Ciudadanos y PP tienen un serio problema con la lengua aragonesa. Consideran que oculta un trasfondo ideológico inquietante. Para ambos, el castellano simboliza la unidad inquebrantable, mientras que el aragonés significa una disidencia incómoda que les recuerda un pasado propio y otra realidad lingüística engorrosa: en Aragón también se habla catalán. Basta con repasar los programas electorales de PP y Cs para entender el temor que les inspira. Detrás de lo que llaman modalidades lingüísticas, prejuzgan que existen una «ideología nacionalista» y unos «proyectos políticos excluyentes». Es decir, que según sus fobias se empieza hablando aragonés y se acaba proclamando la I República de Aragón.

Lo peor es que estos partidos están trasladando a los ciudadanos una idea muy peligrosa: que la lengua aragonesa es conflictiva. En Huesca, sus portavoces han calificado de inútiles, ridículos, polémicos, incómodos, costosos e irreales unos carteles bilingües de bienvenida a la ciudad para justificar su retirada. El exclusivo respeto al castellano conduce a lo grotesco y a la burla. «No creo que el aragonés tenga utilidad en Nueva York», soltó el portavoz de Vox en busca de la risa boba.

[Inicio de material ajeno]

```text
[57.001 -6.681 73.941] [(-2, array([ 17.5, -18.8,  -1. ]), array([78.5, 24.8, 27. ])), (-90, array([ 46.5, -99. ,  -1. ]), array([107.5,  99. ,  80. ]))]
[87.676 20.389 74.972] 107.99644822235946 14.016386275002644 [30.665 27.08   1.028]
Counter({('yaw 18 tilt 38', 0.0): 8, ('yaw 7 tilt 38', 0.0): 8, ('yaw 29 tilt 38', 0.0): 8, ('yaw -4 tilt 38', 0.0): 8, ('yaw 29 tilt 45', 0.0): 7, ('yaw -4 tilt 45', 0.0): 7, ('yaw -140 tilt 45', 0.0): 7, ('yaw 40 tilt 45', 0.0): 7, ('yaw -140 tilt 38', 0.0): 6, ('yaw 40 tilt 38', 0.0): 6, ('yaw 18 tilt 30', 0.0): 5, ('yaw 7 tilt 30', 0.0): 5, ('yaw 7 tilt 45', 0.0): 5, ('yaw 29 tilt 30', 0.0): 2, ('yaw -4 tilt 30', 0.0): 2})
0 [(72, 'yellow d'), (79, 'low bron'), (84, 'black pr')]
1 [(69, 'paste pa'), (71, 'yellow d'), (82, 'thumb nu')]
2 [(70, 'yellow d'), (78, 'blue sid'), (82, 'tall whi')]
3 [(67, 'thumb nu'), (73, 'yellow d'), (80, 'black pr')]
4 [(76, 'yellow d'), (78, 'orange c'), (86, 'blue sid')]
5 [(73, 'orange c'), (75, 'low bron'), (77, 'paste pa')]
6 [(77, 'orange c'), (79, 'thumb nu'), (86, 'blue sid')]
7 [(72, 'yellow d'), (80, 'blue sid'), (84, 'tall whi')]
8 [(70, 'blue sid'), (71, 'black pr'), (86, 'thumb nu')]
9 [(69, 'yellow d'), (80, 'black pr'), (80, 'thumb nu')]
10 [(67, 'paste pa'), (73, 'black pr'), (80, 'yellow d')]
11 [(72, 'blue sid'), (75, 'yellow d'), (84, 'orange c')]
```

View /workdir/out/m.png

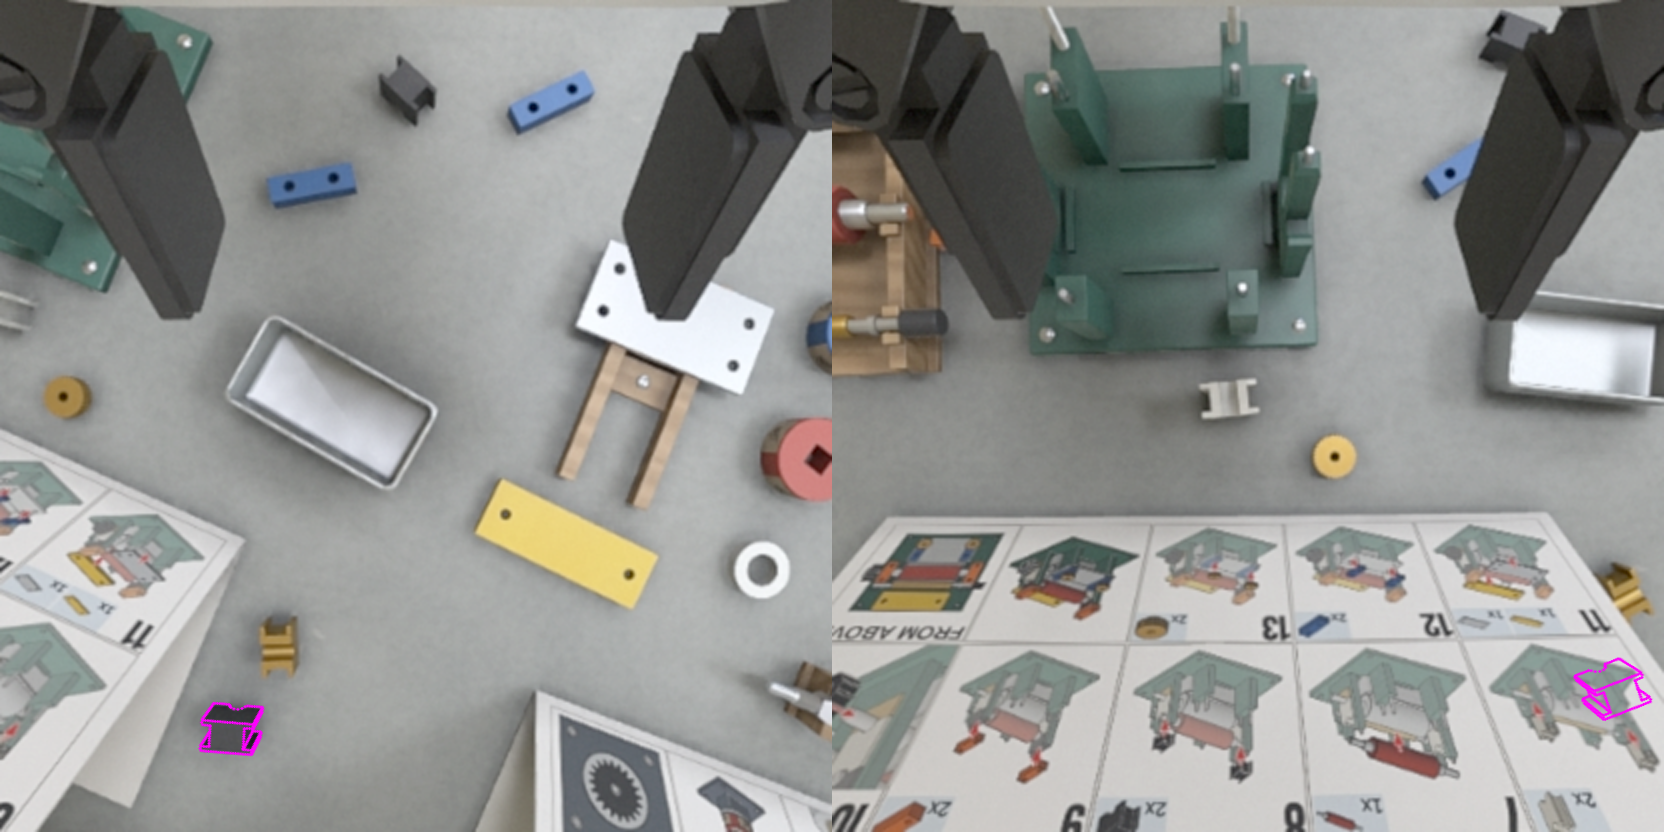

Me pregunto para qué sirven el Estatuto de Autonomía y la Ley de Lenguas. En dichos textos aparecen términos tan pomposos como patrimonio histórico y cultural, convivencia, valor social, protección, promoción, bien común o riqueza. Son palabras referidas a la lengua aragonesa. Serán palabras huecas, a no ser que el Gobierno cuatripartito deje muy claro, en Huesca y en cualquier rincón de esta tierra, que el patrimonio lingüístico de Aragón está por encima de los prejuicios políticos.